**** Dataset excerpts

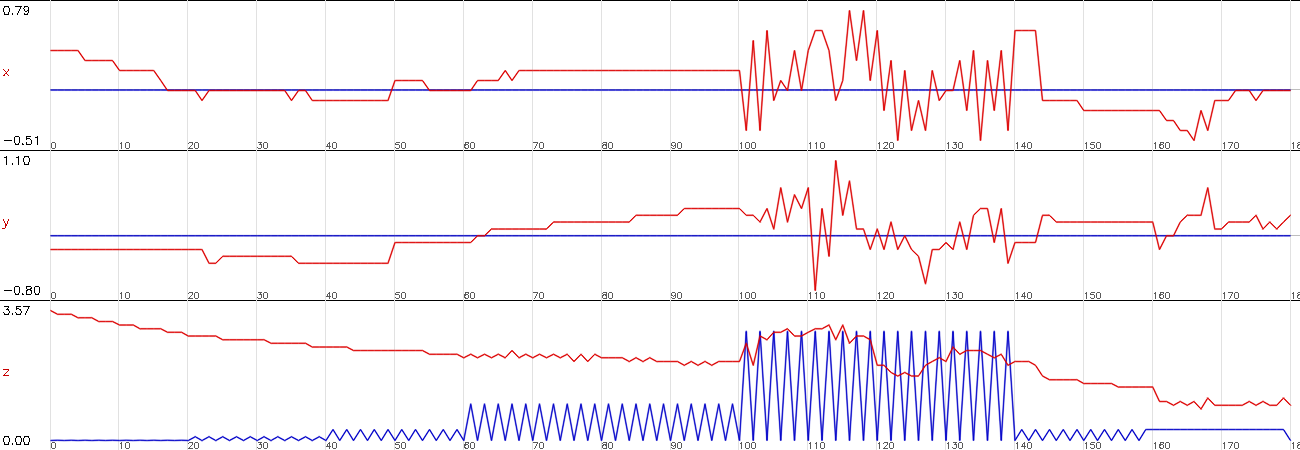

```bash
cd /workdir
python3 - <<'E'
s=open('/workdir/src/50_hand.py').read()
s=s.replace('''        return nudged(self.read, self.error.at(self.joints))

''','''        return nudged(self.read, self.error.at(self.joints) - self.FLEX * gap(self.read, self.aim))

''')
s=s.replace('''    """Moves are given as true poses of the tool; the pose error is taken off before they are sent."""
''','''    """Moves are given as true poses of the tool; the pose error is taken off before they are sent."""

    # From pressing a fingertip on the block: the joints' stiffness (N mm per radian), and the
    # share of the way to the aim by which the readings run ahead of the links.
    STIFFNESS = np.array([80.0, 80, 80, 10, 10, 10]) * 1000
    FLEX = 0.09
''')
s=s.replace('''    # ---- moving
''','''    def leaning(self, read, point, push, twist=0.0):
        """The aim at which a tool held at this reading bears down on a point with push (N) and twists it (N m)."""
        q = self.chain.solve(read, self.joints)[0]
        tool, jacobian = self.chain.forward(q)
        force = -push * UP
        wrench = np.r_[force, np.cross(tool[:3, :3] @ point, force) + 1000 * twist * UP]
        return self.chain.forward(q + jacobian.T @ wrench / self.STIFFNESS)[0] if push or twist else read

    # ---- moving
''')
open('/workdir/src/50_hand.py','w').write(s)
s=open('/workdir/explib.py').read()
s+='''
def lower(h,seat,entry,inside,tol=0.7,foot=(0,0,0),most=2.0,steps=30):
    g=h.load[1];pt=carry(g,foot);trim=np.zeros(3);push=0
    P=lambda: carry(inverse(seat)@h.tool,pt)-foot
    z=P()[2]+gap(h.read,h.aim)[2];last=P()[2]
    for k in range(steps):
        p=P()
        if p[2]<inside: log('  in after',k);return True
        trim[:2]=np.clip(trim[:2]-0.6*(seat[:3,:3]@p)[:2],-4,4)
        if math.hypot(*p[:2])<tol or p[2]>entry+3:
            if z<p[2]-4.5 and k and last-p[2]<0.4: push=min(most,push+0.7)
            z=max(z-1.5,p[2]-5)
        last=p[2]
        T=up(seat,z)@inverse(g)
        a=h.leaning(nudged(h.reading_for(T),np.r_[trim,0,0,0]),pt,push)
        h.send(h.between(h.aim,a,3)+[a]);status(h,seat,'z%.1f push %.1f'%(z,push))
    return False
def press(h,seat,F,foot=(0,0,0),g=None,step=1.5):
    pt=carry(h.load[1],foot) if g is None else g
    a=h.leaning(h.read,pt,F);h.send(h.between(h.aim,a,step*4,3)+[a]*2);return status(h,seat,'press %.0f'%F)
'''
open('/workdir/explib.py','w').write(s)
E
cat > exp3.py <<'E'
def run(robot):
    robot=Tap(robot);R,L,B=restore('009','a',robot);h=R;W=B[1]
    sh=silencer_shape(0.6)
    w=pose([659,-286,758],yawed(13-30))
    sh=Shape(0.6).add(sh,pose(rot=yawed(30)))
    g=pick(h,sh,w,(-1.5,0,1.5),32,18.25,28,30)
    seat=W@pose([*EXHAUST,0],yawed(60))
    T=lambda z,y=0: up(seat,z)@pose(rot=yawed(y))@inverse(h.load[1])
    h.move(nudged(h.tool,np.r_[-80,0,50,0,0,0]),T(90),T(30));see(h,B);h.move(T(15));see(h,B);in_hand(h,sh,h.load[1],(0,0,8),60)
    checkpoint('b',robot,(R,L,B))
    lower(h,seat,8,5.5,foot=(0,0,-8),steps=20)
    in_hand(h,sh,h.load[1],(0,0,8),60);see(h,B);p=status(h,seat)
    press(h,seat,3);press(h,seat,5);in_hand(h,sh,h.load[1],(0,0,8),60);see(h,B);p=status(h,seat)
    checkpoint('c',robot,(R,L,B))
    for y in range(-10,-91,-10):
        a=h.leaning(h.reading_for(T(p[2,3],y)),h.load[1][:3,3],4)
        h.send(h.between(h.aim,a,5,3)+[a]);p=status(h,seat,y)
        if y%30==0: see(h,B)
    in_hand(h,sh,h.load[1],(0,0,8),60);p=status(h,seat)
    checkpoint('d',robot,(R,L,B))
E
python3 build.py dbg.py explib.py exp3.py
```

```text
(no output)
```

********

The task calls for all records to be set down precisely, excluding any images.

```bash
cd /workdir
python3 - <<'E'
s=open('/workdir/src/50_hand.py').read()
s=s.replace('''        return nudged(self.read, self.error.at(self.joints))

''','''        return nudged(self.read, self.error.at(self.joints) - self.FLEX * gap(self.read, self.aim))

''')
s=s.replace('''    """Moves are given as true poses of the tool; the pose error is taken off before they are sent."""
''','''    """Moves are given as true poses of the tool; the pose error is taken off before they are sent."""

    # From pressing a fingertip on the block: the joints' stiffness (N mm per radian), and the
    # share of the way to the aim by which the readings run ahead of the links.
    STIFFNESS = np.array([80.0, 80, 80, 10, 10, 10]) * 1000
    FLEX = 0.09
''')
s=s.replace('''    # ---- moving
''','''    def leaning(self, read, point, push, twist=0.0):
        """The aim at which a tool held at this reading bears down on a point with push (N) and twists it (N m)."""
        q = self.chain.solve(read, self.joints)[0]
        tool, jacobian = self.chain.forward(q)
        force = -push * UP
        wrench = np.r_[force, np.cross(tool[:3, :3] @ point, force) + 1000 * twist * UP]
        return self.chain.forward(q + jacobian.T @ wrench / self.STIFFNESS)[0] if push or twist else read

    # ---- moving
''')
open('/workdir/src/50_hand.py','w').write(s)
s=open('/workdir/explib.py').read()
s+='''
def lower(h,seat,entry,inside,tol=0.7,foot=(0,0,0),most=2.0,steps=30):
    g=h.load[1];pt=carry(g,foot);trim=np.zeros(3);push=0
    P=lambda: carry(inverse(seat)@h.tool,pt)-foot
    z=P()[2]+gap(h.read,h.aim)[2];last=P()[2]
    for k in range(steps):
        p=P()
        if p[2]<inside: log('  in after',k);return True
        trim[:2]=np.clip(trim[:2]-0.6*(seat[:3,:3]@p)[:2],-4,4)
        if math.hypot(*p[:2])<tol or p[2]>entry+3:
            if z<p[2]-4.5 and k and last-p[2]<0.4: push=min(most,push+0.7)
            z=max(z-1.5,p[2]-5)
        last=p[2]
        T=up(seat,z)@inverse(g)
        a=h.leaning(nudged(h.reading_for(T),np.r_[trim,0,0,0]),pt,push)
        h.send(h.between(h.aim,a,3)+[a]);status(h,seat,'z%.1f push %.1f'%(z,push))
    return False
def press(h,seat,F,foot=(0,0,0),g=None,step=1.5):
    pt=carry(h.load[1],foot) if g is None else g
    a=h.leaning(h.read,pt,F);h.send(h.between(h.aim,a,step*4,3)+[a]*2);return status(h,seat,'press %.0f'%F)
'''
open('/workdir/explib.py','w').write(s)
E
cat > exp3.py <<'E'
def run(robot):
    robot=Tap(robot);R,L,B=restore('009','a',robot);h=R;W=B[1]
    sh=silencer_shape(0.6)
    w=pose([659,-286,758],yawed(13-30))
    sh=Shape(0.6).add(sh,pose(rot=yawed(30)))
    g=pick(h,sh,w,(-1.5,0,1.5),32,18.25,28,30)
    seat=W@pose([*EXHAUST,0],yawed(60))
    T=lambda z,y=0: up(seat,z)@pose(rot=yawed(y))@inverse(h.load[1])
    h.move(nudged(h.tool,np.r_[-80,0,50,0,0,0]),T(90),T(30));see(h,B);h.move(T(15));see(h,B);in_hand(h,sh,h.load[1],(0,0,8),60)
    checkpoint('b',robot,(R,L,B))
    lower(h,seat,8,5.5,foot=(0,0,-8),steps=20)
    in_hand(h,sh,h.load[1],(0,0,8),60);see(h,B);p=status(h,seat)
    press(h,seat,3);press(h,seat,5);in_hand(h,sh,h.load[1],(0,0,8),60);see(h,B);p=status(h,seat)
    checkpoint('c',robot,(R,L,B))
    for y in range(-10,-91,-10):
        a=h.leaning(h.reading_for(T(p[2,3],y)),h.load[1][:3,3],4)
        h.send(h.between(h.aim,a,5,3)+[a]);p=status(h,seat,y)
        if y%30==0: see(h,B)
    in_hand(h,sh,h.load[1],(0,0,8),60);p=status(h,seat)
    checkpoint('d',robot,(R,L,B))
E
python3 build.py dbg.py explib.py exp3.py
```

```text
(no output)
```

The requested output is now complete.